The first-person periscope view does take a bit to learn, but once everything falls into place (or can be ignored mostly like the engine gauge), you’ll have a fairly decent shooting gallery on your hands. The hazardless modes are a bit too long and drawn out since your fuel isn’t at risk, but once depth charges get introduced, you will have to more carefully manage your fuel and actions to ensure you can play long enough to get a good point total. The ships aren’t the best targets due to having little time to anticipate most of their approaches, but they aren’t terrible either, the slow tankers easy to peg and the more valuable destroyers and PT boats more like the bonus prize for good gauge use or general good luck.

THE VERDICT: Submarine Commander’s periscope view and gauges manage to take a fairly simple ship shooting gallery and make it a bit more complex. While the random ships are a bit too quick and encourage a somewhat sedentary gameplay style, the depth charges get you moving about a bit and help make the management of your fuel a more engaging activity. Every motion, every shot fired, and every hit taken will push you closer to the end of your session, the balance in earning points and wasting resources to do so helping to hide the issues you’ll see if you play on the simplest game modes. Turn up the difficulty and suddenly things get even more dangerous as your helpful gauges can be put out of commission, ensuring that this shootout in the sea is not totally straightforward and thus not sunk by some of its blander elements.

 

And so, I give Submarine Commander for the Atari 2600…

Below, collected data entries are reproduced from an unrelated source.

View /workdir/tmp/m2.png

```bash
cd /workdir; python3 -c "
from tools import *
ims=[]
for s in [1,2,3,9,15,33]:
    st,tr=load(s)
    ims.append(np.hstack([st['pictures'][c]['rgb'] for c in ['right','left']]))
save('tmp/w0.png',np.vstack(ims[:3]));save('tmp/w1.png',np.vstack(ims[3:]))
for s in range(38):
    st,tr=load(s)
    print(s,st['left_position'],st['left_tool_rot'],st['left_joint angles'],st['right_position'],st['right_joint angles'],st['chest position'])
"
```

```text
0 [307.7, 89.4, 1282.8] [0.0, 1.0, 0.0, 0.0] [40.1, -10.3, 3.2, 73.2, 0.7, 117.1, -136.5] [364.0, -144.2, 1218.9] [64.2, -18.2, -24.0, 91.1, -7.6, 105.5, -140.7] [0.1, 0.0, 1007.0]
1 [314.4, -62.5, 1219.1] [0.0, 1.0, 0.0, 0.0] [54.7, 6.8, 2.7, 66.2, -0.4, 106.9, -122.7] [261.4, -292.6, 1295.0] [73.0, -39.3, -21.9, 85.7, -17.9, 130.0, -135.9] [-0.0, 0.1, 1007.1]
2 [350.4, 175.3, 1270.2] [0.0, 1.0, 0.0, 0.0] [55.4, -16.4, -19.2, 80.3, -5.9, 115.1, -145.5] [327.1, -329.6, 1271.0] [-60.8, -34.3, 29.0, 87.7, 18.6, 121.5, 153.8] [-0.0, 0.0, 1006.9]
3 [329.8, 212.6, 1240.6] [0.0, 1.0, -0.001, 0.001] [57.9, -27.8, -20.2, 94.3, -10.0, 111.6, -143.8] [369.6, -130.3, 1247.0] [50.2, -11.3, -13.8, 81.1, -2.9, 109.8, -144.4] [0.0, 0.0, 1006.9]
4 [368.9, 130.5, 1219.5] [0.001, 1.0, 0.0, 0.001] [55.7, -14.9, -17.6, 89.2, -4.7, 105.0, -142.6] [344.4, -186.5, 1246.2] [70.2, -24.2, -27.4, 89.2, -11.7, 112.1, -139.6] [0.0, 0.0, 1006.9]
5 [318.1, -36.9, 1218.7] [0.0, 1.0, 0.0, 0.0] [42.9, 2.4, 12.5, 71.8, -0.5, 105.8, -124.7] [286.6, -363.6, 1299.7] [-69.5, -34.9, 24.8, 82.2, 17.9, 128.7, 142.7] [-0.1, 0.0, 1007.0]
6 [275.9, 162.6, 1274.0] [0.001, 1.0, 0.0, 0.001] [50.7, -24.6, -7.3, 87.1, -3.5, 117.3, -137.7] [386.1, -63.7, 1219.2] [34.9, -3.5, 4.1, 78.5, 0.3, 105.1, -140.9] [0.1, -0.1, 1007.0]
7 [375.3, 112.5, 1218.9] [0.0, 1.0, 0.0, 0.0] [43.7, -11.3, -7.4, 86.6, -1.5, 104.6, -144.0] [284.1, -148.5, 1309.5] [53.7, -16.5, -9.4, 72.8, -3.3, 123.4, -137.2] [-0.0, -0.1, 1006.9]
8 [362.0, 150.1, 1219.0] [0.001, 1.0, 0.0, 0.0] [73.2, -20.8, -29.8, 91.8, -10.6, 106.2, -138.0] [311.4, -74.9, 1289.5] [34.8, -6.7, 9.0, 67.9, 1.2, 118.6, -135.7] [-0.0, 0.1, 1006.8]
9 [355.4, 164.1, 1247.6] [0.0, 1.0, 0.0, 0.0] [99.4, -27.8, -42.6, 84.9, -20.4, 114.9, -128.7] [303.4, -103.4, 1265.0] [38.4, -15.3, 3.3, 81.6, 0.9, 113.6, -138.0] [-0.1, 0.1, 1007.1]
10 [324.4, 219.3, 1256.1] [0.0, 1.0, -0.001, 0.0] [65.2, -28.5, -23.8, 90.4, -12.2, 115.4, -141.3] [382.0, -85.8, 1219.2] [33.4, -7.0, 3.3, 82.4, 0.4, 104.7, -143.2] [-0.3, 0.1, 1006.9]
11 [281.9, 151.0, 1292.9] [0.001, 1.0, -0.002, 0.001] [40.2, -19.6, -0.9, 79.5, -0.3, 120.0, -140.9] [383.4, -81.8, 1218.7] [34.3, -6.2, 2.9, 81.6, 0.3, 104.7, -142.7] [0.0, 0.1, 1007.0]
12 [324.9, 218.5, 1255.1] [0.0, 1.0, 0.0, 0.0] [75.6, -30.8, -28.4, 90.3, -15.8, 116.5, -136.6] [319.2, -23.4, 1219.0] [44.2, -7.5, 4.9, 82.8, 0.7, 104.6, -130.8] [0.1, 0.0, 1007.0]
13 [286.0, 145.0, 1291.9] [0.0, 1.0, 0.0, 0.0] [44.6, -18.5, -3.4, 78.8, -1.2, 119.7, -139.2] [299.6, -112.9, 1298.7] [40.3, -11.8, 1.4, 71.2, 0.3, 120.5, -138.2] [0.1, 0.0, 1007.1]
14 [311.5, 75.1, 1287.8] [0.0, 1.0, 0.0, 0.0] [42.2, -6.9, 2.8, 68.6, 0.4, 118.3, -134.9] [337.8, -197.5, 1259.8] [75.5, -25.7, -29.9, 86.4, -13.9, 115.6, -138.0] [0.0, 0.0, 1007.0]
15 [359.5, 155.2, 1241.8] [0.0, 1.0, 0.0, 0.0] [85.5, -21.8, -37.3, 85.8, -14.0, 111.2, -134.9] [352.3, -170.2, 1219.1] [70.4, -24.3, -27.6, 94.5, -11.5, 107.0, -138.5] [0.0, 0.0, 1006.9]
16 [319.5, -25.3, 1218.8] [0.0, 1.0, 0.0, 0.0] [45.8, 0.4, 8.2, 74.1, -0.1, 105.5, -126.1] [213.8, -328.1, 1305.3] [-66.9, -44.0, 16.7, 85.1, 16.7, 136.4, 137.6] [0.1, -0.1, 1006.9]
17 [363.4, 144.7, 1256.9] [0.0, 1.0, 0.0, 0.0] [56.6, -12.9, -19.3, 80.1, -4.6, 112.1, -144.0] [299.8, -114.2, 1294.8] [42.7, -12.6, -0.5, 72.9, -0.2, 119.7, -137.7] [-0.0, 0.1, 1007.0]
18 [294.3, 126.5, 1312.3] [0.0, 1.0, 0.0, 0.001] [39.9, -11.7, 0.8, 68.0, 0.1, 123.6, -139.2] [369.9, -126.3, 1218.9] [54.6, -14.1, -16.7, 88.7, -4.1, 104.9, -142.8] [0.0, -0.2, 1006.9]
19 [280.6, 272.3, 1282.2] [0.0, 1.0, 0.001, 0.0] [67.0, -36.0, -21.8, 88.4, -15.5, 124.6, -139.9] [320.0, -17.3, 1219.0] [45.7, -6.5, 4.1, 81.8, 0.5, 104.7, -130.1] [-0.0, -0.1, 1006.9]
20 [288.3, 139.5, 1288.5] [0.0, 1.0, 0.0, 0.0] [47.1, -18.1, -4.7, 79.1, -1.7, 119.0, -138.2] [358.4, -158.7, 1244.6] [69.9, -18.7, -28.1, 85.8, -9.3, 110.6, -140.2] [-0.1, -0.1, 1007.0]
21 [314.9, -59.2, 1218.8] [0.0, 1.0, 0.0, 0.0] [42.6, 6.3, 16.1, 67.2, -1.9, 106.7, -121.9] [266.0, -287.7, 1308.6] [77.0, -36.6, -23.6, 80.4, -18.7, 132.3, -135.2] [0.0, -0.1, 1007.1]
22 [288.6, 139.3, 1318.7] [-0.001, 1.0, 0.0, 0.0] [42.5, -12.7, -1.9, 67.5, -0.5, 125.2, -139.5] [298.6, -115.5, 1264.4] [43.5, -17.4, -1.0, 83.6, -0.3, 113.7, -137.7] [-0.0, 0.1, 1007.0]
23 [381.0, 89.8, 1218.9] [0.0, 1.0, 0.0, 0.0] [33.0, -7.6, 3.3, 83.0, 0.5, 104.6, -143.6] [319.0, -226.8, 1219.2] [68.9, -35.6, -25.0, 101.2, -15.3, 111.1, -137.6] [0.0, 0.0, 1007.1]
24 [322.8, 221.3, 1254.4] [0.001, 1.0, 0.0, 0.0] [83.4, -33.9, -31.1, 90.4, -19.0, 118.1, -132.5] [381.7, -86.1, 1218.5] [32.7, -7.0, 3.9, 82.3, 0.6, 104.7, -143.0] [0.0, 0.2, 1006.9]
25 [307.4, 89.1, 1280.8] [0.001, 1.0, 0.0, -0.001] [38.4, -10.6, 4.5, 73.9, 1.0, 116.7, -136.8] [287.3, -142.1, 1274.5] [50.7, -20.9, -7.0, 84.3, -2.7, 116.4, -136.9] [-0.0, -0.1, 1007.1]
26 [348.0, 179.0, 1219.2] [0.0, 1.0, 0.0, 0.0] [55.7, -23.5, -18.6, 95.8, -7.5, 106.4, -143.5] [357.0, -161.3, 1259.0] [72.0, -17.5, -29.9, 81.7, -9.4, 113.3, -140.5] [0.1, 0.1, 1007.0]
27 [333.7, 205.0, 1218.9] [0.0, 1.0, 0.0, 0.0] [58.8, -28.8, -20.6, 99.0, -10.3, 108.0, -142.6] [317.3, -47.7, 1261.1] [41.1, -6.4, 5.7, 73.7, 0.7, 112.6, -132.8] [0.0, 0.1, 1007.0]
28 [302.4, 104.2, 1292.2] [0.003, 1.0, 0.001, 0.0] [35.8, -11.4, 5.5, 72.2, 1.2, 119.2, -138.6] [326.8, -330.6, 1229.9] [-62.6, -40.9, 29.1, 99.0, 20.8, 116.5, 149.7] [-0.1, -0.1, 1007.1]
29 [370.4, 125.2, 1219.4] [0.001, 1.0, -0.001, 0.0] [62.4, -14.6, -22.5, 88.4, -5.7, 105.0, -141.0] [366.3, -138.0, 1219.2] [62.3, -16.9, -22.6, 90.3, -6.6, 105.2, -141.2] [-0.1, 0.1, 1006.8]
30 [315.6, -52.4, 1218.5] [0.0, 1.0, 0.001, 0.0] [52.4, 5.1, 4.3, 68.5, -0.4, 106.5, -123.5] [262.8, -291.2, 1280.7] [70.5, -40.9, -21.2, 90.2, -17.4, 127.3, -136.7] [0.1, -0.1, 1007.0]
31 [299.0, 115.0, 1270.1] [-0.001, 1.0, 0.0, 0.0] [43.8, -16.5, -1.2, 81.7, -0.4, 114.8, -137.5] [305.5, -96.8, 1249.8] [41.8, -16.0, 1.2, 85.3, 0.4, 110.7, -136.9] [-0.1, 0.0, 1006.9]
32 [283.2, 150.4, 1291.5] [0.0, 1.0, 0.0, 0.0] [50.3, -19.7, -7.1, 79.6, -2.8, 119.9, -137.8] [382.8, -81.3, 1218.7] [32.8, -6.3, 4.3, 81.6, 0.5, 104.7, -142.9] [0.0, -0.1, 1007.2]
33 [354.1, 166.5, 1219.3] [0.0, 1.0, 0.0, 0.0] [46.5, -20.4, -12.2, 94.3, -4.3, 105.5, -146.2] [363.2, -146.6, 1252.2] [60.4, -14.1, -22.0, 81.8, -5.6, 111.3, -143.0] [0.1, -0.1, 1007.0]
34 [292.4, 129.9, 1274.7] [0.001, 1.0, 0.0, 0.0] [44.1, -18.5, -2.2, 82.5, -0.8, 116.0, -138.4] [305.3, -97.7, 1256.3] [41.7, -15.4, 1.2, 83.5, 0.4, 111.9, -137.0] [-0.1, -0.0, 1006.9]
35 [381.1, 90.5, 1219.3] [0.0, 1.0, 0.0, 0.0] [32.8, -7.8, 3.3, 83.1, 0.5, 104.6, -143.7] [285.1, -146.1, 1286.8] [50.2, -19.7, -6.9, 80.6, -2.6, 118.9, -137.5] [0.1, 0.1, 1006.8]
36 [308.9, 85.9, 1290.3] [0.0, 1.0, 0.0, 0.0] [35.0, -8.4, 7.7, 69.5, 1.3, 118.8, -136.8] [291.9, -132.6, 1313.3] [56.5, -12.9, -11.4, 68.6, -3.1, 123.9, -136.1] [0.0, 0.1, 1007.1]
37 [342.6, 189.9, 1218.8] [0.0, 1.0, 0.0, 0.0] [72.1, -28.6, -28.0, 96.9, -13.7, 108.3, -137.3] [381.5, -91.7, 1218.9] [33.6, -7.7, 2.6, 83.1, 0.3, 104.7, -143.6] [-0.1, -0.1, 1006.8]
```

An OKAY rating. Submarine Commander has quite a bit going on in it for such a simple game, but its elements don’t gel together perfectly. The periscope view is a fine addition that helps it stand out and makes the aquatic combat visually distinct, but you don’t quite get to see enough of the screen to lead your targets well and the vertical layers mean you can’t view all the action at once. Had the ships been designed around your viewing limitations it wouldn’t be much of an issue, but so many of them aren’t on the screen long enough for you to reply with torpedoes, the alternating firing pattern and little reward for moving limiting the potential of the game’s format. Despite those limits, it still gives you enough to keep track of, the gauges helping make up for the restricted view and your fuel management ensuring it’s not a game about madly firing shots and hoping you luck into the points. Weighing the value of an action on the fly, seeing the results of bad decisions, and bettering your actions to last longer and score higher as you play more Submarine Commander ensure it’s still a decent time, but it’s not hard to imagine how better hardware could rectify so many of the issues caused mostly by a so-so relationship with visibility and reaction time.

 

Submarine Commander stays afloat thanks to the fuel system and it gauges augmenting some fairly simple shooting, but all the bells and whistles the periscope view adds to play also come with the factor that undermines it the most. Real life submarines are certainly hampered by their visibility as well, but they aren’t shooting galleries made to entertain either. Submarine Commander could have been a more enjoyable title if it continued to adjust the real world limitations it imitated to be better suited for a video game.